Une série de signatures pour l’Histoire. Samedi, représentants du gouvernement de transition soudanais et représentants de groupes rebelles se sont réunis à Djouba (Soudan du Sud) pour y signer un accord de paix. Le texte, paraphé le 31 août dernier, vient affirmer un peu plus le remaniement entamé par le pays africain depuis avril 2019 et la destitution du dictateur Omar el-Bechir.
Le gouvernement mis en place par la suite avait alors promis de pacifier quelque peu les régions en proie à des conflits armés (Darfour, Kordofan-Sud et Nil Bleu). La conclusion d’un accord de paix avec les groupes rebelles (comme le Mouvement de libération du Soudan) était annoncée comme une priorité. Si 17 ans de conflits meurtriers (300 000 morts pour la seule région du Darfour selon l’ONU) ont peut-être enfin trouvé leur dénouement à Djouba, le Soudan doit encore écrire les premières pages de sa reconstruction pour une paix durable.

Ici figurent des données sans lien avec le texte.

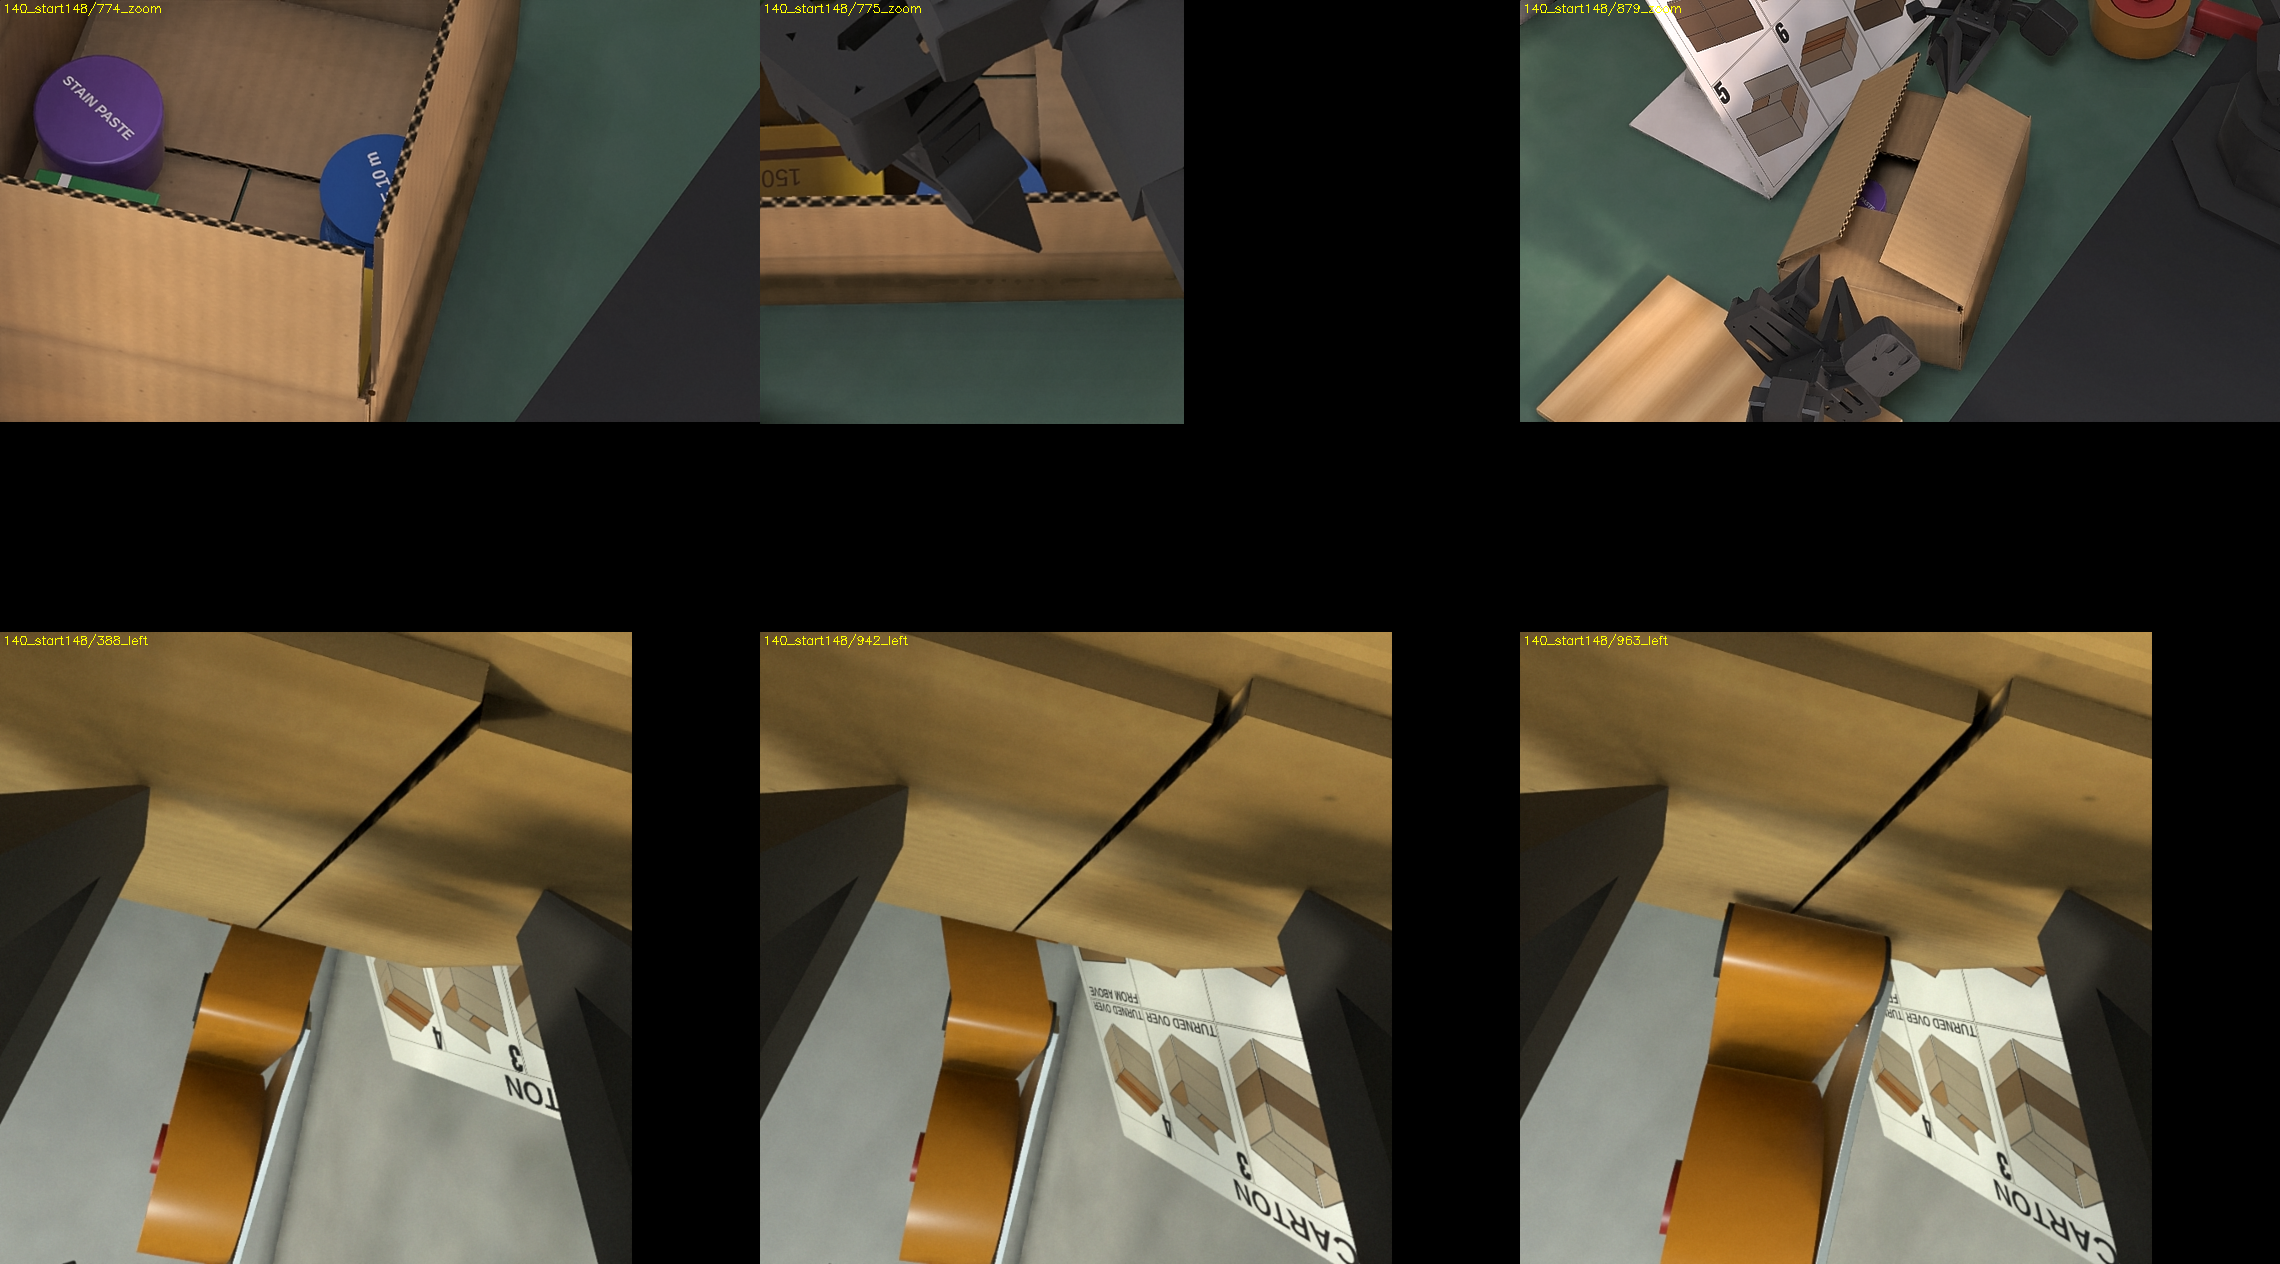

« Un état d’urgence économique »
L’implication de nombreux diplomates tout droit venus du Tchad voisin, de l’Égypte frontalière, du Qatar, de l’Union africaine, de l’Union européenne et des Nations unies fut d’une grande aide dans le processus de négociation. Des présences par ailleurs révélatrices de l’importance de l’évènement tenu samedi dernier dans le Sud-Soudan indépendant. Il n’empêche que Mohamed Hamdan Daglo (vice-président du Soudan) et les siens ont bien conscience des nombreux défis à relever. Et quoi de plus criant que la situation économique du pays africain. D’après les chiffres de l’ONU, les tarifs alimentaires ont été multiplié par trois depuis un an. Se nourrir coûte cher à une partie des Soudanais (entre 40% et 50% de la population vit en dessous du seuil de pauvreté*). Certains ont même du mal à trouver de quoi manger en raison des pénuries de nourriture. Ces pénuries, elles touchent aussi le marché du carburant et celui de la santé. D’autant plus dommageable en période de crise sanitaire.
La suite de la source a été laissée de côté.